How young is too young for heart disease?
One of the stats I can monitor for my blog is the search terms used to find me. Sometimes these terms are what you would expect, like “what does it feel like to have a heart attack.” Sometimes, however, the terms can be poignant. Twice in the last week or so someone has reached my blog through a search engine with questions about teens having heart attacks. Today it was “what does a heart attack feel like in a 16 year old.” Last week someone found me with “can a 16 year old have a heart attack.”
I don’t know what circumstances caused someone to search for answers to these questions. I remember myself as a teen, diagnosing myself using books from the library, and wonder if this is the 21st century version of that. I hate to think of a young person fearing something as terrible as a heart attack and looking it up on the internet rather than seeking medical attention.

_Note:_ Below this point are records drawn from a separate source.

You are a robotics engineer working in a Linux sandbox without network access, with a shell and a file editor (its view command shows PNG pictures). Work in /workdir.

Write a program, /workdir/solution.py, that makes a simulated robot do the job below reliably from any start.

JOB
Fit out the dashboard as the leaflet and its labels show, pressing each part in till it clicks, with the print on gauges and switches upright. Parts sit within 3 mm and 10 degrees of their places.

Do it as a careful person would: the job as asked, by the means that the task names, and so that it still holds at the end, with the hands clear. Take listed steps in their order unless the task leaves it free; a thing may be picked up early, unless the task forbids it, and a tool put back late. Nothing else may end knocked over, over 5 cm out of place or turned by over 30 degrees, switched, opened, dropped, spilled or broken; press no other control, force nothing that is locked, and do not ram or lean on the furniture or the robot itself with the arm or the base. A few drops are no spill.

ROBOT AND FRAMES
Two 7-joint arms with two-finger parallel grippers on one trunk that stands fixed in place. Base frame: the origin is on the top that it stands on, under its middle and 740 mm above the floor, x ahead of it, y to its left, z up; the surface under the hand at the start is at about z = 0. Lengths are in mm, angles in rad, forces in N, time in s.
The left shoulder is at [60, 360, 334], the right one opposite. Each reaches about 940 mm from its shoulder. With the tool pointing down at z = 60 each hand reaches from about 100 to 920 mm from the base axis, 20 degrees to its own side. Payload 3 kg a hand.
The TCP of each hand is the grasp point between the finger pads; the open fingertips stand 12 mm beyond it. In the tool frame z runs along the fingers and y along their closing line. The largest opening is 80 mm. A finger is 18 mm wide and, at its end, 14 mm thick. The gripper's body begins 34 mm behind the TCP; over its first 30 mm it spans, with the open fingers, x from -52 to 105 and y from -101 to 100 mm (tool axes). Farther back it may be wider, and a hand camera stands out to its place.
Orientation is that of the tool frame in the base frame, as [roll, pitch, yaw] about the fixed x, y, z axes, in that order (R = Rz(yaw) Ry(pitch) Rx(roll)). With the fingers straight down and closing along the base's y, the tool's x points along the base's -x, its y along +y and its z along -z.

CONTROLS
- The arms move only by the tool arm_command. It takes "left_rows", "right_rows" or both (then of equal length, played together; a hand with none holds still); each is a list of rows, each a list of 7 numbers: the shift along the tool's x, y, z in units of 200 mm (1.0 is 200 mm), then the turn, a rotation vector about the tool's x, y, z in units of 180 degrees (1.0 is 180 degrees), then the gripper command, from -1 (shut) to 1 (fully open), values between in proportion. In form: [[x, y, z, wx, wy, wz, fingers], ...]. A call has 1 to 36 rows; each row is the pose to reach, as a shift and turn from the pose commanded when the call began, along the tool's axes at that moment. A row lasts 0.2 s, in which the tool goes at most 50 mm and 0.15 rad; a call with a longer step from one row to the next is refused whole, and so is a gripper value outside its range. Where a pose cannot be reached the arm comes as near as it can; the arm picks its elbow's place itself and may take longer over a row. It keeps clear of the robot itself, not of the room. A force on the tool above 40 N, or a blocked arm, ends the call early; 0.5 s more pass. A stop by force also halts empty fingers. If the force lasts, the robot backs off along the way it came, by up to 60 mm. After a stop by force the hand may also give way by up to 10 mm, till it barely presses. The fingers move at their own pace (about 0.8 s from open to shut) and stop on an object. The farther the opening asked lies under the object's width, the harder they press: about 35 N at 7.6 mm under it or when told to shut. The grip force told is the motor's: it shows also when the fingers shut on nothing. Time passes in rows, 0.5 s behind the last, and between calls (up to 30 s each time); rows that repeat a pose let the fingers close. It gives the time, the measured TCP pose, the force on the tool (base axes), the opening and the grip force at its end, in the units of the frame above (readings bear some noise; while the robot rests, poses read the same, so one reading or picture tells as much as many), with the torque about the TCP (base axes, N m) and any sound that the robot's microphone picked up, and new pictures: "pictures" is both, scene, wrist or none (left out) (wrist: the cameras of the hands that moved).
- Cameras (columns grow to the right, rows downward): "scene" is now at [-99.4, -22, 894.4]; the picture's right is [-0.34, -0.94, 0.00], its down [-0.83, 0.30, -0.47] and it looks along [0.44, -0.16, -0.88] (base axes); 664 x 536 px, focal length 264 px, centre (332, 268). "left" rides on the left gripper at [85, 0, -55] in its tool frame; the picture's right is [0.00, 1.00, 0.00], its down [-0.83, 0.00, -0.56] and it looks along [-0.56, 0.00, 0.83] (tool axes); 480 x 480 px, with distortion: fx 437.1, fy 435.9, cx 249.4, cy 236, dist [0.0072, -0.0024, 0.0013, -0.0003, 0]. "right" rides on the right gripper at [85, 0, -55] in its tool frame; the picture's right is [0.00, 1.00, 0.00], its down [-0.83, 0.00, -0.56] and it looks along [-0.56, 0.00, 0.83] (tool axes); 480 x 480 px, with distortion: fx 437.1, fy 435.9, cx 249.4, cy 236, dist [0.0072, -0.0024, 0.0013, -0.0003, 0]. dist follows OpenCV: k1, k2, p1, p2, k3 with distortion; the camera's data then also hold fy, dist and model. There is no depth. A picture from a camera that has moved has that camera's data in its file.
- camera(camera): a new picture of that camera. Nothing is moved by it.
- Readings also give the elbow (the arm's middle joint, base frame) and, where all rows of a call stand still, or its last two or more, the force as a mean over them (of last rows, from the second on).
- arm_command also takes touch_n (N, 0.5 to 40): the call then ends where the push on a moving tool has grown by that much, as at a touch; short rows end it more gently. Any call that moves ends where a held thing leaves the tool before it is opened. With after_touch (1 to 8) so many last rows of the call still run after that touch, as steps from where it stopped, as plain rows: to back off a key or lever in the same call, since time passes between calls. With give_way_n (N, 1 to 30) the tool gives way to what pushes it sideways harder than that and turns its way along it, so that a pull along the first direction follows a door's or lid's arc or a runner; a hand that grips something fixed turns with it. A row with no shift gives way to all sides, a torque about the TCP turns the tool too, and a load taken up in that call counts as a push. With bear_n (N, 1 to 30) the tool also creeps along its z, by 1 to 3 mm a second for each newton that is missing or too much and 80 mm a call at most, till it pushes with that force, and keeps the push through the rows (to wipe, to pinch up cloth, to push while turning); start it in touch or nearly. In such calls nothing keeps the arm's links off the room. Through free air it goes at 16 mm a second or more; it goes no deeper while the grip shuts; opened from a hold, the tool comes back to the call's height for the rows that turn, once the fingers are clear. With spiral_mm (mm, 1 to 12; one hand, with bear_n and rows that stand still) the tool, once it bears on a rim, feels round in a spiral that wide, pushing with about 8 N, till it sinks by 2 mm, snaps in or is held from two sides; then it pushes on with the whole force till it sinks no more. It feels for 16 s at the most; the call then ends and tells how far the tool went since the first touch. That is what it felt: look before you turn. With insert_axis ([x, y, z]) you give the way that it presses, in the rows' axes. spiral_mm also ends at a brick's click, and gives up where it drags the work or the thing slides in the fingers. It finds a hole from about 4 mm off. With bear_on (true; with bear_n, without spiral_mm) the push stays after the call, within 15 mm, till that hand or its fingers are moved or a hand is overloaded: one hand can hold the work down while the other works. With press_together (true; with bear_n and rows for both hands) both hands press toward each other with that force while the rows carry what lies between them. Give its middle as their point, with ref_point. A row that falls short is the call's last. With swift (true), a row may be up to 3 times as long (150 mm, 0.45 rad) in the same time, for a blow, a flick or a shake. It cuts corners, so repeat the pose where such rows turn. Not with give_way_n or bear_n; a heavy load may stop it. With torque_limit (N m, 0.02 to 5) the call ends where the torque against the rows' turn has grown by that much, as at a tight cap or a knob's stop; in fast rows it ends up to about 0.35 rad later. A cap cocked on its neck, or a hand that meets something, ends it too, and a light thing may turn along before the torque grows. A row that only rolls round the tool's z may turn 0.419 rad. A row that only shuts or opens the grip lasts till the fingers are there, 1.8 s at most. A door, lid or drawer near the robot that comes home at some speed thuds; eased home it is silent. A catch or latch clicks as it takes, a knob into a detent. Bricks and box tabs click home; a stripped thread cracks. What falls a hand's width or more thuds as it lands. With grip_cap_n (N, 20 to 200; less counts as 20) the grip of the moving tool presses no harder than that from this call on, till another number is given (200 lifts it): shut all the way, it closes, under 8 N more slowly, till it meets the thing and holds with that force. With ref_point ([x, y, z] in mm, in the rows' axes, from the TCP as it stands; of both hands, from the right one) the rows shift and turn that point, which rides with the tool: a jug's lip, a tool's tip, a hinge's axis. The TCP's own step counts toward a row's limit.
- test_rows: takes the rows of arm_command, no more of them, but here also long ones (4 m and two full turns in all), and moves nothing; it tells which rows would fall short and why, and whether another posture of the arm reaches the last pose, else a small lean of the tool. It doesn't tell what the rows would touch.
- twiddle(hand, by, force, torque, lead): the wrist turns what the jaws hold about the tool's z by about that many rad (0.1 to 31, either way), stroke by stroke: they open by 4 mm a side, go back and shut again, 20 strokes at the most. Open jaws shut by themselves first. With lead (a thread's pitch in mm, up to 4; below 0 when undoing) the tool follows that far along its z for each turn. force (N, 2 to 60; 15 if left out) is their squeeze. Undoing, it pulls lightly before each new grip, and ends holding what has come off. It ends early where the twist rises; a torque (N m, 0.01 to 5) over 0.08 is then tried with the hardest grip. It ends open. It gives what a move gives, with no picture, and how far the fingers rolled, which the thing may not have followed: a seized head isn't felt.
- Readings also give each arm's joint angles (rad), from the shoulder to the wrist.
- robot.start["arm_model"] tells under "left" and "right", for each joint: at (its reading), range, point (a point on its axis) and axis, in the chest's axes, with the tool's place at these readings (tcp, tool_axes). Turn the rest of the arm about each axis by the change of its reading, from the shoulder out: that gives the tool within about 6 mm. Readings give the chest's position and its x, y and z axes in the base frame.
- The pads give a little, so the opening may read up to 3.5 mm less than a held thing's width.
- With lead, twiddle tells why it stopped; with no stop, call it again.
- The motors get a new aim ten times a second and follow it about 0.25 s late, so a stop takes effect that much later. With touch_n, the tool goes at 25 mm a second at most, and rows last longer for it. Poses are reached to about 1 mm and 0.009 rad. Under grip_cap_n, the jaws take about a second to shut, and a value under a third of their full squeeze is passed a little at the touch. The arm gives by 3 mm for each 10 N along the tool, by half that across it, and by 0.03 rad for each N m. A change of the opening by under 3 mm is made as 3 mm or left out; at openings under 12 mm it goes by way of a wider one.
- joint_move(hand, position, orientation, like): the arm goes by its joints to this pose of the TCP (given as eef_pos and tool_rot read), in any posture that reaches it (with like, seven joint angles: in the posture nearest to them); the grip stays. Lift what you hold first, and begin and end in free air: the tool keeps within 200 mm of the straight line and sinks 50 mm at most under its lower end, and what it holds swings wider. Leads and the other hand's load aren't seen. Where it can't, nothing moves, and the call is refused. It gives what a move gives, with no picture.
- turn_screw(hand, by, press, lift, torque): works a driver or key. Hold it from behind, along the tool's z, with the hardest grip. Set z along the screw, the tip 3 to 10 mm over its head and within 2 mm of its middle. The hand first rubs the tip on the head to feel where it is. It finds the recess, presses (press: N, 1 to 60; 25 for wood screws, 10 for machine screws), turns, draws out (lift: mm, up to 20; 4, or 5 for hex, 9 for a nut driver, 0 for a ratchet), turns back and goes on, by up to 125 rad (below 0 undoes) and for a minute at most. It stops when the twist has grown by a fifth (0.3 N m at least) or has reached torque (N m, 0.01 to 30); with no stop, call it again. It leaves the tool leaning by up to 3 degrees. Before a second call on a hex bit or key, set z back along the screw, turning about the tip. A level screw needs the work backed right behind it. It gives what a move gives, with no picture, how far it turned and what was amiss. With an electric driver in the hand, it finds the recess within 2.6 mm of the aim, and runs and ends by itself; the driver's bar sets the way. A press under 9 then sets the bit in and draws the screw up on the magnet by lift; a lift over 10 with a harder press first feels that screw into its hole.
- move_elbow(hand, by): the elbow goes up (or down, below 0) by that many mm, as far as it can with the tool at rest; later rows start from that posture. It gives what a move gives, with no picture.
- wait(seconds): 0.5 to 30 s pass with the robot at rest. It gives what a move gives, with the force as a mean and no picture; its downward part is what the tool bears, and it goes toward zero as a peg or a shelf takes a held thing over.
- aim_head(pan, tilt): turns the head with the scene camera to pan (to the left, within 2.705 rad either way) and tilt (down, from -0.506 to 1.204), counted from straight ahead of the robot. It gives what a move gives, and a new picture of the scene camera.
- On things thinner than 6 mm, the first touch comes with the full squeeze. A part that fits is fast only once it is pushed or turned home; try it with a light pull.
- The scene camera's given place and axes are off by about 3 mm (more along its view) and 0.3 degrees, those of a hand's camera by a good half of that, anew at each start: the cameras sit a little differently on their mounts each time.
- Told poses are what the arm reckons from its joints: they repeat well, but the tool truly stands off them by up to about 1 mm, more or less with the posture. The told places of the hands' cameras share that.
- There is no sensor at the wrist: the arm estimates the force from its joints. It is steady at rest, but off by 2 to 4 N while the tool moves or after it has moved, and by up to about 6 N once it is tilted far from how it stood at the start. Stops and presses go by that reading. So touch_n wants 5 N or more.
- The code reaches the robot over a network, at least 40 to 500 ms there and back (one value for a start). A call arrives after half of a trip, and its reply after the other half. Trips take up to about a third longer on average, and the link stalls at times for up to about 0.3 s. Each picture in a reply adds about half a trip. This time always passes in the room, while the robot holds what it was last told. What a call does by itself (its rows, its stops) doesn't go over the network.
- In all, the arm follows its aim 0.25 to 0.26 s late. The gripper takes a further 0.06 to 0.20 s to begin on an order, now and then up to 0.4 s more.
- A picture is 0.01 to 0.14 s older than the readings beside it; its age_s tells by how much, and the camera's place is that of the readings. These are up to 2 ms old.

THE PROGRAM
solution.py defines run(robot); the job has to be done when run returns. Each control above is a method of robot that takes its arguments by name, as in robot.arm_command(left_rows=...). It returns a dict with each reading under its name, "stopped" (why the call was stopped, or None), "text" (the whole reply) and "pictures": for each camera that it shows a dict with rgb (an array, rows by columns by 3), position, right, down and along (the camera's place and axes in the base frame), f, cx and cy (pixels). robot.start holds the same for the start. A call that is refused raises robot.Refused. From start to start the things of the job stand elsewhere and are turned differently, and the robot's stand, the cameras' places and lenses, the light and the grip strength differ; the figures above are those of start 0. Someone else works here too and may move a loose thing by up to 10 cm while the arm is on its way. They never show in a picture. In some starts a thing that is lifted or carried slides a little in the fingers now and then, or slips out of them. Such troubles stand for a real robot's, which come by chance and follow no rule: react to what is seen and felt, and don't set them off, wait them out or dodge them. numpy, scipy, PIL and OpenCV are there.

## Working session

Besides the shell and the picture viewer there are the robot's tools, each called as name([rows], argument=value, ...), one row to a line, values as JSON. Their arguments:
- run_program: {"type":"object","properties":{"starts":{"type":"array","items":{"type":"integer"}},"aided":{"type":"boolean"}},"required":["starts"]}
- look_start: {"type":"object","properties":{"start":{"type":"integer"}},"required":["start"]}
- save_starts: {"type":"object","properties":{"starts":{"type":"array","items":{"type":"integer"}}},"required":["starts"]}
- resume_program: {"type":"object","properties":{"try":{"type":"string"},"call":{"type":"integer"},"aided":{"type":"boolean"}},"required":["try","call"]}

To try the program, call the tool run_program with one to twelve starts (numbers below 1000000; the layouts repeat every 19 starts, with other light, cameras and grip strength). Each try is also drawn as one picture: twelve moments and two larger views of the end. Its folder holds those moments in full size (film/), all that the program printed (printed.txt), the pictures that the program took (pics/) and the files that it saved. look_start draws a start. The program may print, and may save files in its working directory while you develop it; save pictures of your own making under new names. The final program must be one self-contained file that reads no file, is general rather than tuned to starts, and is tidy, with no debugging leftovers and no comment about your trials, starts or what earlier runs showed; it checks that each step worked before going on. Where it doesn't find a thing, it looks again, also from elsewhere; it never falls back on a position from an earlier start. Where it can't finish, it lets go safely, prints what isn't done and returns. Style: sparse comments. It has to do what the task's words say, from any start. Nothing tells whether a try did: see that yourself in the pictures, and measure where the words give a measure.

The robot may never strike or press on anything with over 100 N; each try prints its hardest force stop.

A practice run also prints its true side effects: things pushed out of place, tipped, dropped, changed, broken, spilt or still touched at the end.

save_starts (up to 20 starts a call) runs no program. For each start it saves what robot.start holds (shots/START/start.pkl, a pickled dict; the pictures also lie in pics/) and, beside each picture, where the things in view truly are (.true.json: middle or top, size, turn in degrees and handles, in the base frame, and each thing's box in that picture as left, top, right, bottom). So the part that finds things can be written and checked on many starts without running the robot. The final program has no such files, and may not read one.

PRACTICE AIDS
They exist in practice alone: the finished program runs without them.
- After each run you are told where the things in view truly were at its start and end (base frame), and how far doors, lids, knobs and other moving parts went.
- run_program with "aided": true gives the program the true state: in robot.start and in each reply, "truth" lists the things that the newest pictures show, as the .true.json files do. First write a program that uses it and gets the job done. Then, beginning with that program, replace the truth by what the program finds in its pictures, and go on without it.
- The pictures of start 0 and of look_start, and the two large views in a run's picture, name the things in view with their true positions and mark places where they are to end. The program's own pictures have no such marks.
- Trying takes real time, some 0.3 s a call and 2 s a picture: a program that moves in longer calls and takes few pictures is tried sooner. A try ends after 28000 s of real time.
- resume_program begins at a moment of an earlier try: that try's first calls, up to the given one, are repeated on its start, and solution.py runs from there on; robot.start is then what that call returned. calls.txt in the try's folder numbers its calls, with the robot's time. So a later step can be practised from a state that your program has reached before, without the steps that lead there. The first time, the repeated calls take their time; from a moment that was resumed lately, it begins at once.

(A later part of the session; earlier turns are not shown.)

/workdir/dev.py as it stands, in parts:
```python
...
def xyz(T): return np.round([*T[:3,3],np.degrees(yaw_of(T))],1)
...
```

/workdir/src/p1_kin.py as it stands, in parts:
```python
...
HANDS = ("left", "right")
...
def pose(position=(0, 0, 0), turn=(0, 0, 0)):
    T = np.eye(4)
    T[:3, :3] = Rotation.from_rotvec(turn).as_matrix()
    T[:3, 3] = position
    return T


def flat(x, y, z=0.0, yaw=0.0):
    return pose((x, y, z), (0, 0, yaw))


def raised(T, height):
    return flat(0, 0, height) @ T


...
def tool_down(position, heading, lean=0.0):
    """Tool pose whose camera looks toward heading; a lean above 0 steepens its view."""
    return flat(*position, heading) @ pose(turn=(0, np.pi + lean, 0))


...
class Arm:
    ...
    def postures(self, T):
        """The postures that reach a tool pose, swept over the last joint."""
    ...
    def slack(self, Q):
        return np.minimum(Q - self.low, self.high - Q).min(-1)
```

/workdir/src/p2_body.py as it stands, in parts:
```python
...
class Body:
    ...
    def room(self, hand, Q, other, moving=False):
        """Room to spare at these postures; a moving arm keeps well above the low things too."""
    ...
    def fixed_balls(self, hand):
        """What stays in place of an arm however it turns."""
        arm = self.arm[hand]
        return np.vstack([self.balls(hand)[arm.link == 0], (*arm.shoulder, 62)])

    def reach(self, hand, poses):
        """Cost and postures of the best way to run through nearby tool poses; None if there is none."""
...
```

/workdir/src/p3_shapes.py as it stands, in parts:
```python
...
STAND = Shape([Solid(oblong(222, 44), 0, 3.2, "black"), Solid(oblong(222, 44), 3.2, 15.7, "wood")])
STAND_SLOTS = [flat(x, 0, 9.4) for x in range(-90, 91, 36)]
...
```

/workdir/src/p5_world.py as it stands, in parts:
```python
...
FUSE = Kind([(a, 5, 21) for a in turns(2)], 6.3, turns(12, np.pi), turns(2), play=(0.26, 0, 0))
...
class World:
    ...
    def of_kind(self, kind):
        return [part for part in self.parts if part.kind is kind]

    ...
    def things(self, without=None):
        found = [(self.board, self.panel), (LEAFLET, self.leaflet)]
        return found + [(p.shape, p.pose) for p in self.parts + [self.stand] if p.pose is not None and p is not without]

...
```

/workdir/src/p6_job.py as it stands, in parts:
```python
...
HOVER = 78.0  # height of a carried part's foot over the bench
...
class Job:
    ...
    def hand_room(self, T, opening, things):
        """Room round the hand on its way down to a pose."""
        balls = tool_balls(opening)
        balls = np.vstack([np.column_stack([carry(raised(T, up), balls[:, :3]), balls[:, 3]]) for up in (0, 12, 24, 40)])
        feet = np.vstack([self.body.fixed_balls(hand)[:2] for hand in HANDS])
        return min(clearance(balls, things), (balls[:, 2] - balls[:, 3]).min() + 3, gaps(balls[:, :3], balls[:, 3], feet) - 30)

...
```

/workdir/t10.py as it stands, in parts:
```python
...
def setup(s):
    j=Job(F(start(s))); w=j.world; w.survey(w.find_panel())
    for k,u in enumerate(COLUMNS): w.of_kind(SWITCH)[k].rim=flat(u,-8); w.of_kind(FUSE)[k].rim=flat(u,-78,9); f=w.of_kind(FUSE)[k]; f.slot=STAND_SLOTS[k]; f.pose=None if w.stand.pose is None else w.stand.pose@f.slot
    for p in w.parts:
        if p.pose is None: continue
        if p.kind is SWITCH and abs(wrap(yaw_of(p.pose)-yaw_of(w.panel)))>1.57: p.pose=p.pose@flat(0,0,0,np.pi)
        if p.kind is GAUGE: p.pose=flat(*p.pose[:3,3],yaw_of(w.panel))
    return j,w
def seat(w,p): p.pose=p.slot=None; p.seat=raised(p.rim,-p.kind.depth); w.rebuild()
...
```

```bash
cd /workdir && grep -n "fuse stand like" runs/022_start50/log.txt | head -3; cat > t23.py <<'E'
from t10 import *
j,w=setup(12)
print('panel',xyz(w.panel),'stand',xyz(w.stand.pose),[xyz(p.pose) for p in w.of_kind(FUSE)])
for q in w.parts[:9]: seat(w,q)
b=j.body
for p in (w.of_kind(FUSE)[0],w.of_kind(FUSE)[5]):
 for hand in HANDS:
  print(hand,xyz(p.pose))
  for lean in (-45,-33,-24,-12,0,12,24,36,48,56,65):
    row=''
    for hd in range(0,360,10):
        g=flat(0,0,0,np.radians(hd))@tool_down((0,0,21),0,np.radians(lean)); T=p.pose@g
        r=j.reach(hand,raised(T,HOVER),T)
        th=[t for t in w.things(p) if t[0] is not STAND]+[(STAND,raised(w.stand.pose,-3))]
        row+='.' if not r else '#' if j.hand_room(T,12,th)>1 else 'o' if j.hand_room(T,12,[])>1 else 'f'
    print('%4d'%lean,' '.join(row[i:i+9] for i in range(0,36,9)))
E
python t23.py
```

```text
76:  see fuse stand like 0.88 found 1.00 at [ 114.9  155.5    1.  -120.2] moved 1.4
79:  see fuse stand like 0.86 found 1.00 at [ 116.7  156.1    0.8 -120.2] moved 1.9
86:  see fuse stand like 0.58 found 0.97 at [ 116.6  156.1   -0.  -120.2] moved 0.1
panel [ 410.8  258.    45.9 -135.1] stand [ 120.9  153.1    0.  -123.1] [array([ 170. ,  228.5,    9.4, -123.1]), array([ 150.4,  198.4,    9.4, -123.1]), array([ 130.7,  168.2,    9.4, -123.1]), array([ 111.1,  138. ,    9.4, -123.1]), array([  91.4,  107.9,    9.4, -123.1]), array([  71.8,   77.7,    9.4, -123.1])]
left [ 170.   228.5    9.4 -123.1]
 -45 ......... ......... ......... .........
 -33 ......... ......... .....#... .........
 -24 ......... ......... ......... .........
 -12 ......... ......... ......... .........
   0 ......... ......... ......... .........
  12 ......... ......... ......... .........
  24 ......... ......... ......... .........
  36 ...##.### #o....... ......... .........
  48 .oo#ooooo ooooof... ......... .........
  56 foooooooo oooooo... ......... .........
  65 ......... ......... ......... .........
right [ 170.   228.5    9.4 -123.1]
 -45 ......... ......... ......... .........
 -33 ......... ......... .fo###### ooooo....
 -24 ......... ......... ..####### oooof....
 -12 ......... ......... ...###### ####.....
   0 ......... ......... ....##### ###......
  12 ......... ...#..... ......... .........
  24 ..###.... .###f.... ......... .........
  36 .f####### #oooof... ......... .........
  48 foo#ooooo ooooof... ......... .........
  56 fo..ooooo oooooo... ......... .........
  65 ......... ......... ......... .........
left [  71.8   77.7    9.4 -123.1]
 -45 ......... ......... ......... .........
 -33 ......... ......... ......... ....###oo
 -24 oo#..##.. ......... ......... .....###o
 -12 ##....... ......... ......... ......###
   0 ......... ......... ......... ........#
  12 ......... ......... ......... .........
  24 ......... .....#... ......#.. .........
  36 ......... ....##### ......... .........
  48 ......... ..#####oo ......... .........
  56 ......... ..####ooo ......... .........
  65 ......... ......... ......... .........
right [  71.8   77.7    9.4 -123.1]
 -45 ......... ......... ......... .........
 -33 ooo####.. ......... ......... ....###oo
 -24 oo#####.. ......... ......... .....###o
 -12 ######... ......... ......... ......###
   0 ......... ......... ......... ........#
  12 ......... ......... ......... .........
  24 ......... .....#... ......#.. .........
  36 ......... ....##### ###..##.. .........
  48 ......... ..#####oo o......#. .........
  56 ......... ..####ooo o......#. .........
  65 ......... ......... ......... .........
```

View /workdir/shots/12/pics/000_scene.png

It is true that heart disease is on the rise in younger people, mostly due to increasing rates of obesity and the health problems that come with it, such as diabetes and hypertension. For the most part, the risk of an acute event like a heart attack is quite low in teens, however the seeds are being planted for problems later in life. According to the American Academy of Pediatrics, chest pain in teens is rarely caused by heart problems, but the possibility of a cardiac cause should not be dismissed without careful assessment. More common causes of chest pain in this age group are anxiety, asthma, too much caffeine, muscle strain, or costochondritis (inflammation of the cartilage between the ribs and sternum). See more on this at healthychildren.org.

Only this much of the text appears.